Edito
Pourquoi la France garde le bonnet d’âne de la croissance en Europe
L’Europe caracole sur un sentiment d’euphorie économique. La commission de Bruxelles additionne les bulletins de victoire. Jamais depuis dix ans, la croissance n’est apparue aussi robuste.
L’Europe caracole sur un sentiment d’euphorie économique. La commission de Bruxelles additionne les bulletins de victoire. Jamais depuis dix ans, la croissance n’est apparue aussi robuste. Et les perspectives pour les deux années à venir demeurent optimistes, avec des performances sans cesse revues à la hausse. Ainsi, pour l’année qui s’achève, l’expansion atteindrait en moyenne 2,2% dans la zone euro selon des chiffres qui viennent d’être publiés, alors qu’en début d’année, la commission avait envisagé une progression de 1,6% seulement. Dans tous les domaines, les voyants sont au vert : la consommation des ménages est en forte hausse, le chômage recule et l’investissement redémarre. Le déficit public de la zone va tomber au-dessous d’un pour cent. Cette situation positive devrait se prolonger au moins pendant deux ans, d’autant que la conjoncture mondiale est à la même enseigne, à condition que la situation géopolitique ne se dégrade pas, en raison des nombreux conflits en cours ou qui couvent. Le moment serait donc propice pour amorcer une nouvelle étape dans la construction européenne, comme le souhaite officiellement la France, en surfant sur les atouts offerts par une conjoncture particulièrement flatteuse.

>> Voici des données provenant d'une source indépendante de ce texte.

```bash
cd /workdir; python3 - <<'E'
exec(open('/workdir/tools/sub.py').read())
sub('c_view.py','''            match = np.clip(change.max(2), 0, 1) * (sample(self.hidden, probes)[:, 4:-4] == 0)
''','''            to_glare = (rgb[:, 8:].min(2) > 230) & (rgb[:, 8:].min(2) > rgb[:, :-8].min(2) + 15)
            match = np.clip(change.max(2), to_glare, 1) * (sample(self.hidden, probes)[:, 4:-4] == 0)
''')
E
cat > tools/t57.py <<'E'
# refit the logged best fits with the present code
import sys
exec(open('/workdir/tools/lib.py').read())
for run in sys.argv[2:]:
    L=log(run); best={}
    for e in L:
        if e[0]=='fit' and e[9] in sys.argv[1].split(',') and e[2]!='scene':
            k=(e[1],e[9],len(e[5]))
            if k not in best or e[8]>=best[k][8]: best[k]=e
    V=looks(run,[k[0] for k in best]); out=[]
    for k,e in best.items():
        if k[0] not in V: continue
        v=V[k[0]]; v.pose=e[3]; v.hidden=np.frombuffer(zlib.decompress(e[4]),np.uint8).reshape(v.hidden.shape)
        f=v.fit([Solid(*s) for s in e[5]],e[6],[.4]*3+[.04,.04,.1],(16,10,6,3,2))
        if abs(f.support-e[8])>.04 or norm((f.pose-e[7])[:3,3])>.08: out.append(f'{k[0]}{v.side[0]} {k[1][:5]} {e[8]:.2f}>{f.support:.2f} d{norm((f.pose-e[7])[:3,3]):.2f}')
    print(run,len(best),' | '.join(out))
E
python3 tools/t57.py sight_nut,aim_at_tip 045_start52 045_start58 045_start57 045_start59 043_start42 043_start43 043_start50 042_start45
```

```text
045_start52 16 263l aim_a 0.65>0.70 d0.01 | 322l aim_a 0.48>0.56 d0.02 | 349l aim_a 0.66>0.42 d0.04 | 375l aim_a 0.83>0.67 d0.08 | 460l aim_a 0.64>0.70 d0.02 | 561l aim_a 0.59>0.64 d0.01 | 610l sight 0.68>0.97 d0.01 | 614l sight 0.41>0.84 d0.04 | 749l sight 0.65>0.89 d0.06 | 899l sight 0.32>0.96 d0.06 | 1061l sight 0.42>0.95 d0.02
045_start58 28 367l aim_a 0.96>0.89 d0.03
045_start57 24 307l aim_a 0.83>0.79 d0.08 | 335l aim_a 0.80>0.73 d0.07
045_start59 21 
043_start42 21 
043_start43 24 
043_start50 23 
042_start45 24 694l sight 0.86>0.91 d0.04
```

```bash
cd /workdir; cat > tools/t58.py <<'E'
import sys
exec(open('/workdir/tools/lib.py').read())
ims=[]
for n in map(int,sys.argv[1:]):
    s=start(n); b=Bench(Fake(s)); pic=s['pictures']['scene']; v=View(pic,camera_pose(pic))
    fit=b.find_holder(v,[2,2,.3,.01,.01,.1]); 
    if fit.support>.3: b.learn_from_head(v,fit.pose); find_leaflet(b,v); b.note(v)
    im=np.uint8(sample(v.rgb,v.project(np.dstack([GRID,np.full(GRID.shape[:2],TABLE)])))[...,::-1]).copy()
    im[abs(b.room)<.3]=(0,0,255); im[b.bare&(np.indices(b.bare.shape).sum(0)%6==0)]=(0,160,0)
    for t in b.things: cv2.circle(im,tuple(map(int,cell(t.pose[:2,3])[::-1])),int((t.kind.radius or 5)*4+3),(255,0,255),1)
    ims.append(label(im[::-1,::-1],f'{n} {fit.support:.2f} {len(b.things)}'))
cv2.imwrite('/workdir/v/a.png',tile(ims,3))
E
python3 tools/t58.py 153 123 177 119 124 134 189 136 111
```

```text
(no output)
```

Mais c’est justement là que le bât blesse, car les initiatives font cruellement défaut du côté de Bruxelles. Le moteur franco allemand, indispensable pour réaliser des progrès , parait grippé, parce que le doute s’est réinstallé du côté de Berlin sur les capacités de Paris à engager en profondeur les réformes indispensables. Pour jouer les locomotives, il ne faut pas apparaitre comme le wagon de queue, qui peine à s’aligner sur les autres. La France est aussi engagée dans le mouvement général de croissance, mais elle revêt, selon certains experts, le bonnet d’âne, en bonne dernière place pour la plupart des performances. L’expansion sera comprise cette année entre 1,6 et 1,8%, très inférieure à la moyenne européenne, le commerce extérieur enregistrera un déficit abyssal, témoignant d’un manque de compétitivité inquiétant. Le gouvernement a toutes les peines du monde à contraindre l’impasse budgétaire. Il déploie tous les efforts pour maintenir le déficit en deça de la ligne rouge symbolique des trois pour cent. Mais il reste de nombreux foyers d’incertitude, comme la recapitalisation d’ Areva ou l’incidence de la taxe sur les dividendes invalidée par le conseil constitutionnel qui pourraient alourdir l’addition. L’impression prévaut aussi chez nos partenaires européens qu’un certain laxisme pourrait à nouveau prendre le dessus, en misant sur les dividendes attendus de la croissance pour s’épargner les efforts indispensables au redressement des comptes publics. Une récente information a aussi provoqué une douche froide : un sondage auprès des chefs d’entreprises indiquait que ceux-ci n’envisageaient pas d’accroître leurs investissements cette année ni même l’an prochain, en les laissant ainsi au même niveau insuffisant. Mais c’est le sentiment que le gouvernement a renoncé à tailler à la hache dans les dépenses publiques qui mine aujourd’hui la confiance dans les réformes. Emmanuel Macron a pourtant averti qu’il fallait prendre en compte la durée du quinquennat pour juger de l’action publique, alors que nombreuses sont les voix qui s’élèvent pour souligner que c’est au début du mandat qu’il faut agir, car, au fil des mois les résistances au changement s’organisent et deviennent de plus en plus fortes. D’autant que l’horizon géopolitique est loin d’être serein et que les marchés boursiers , emportés par un emballement vertigineux, notamment aux Etats-Unis deviennent de plus en plus nerveux.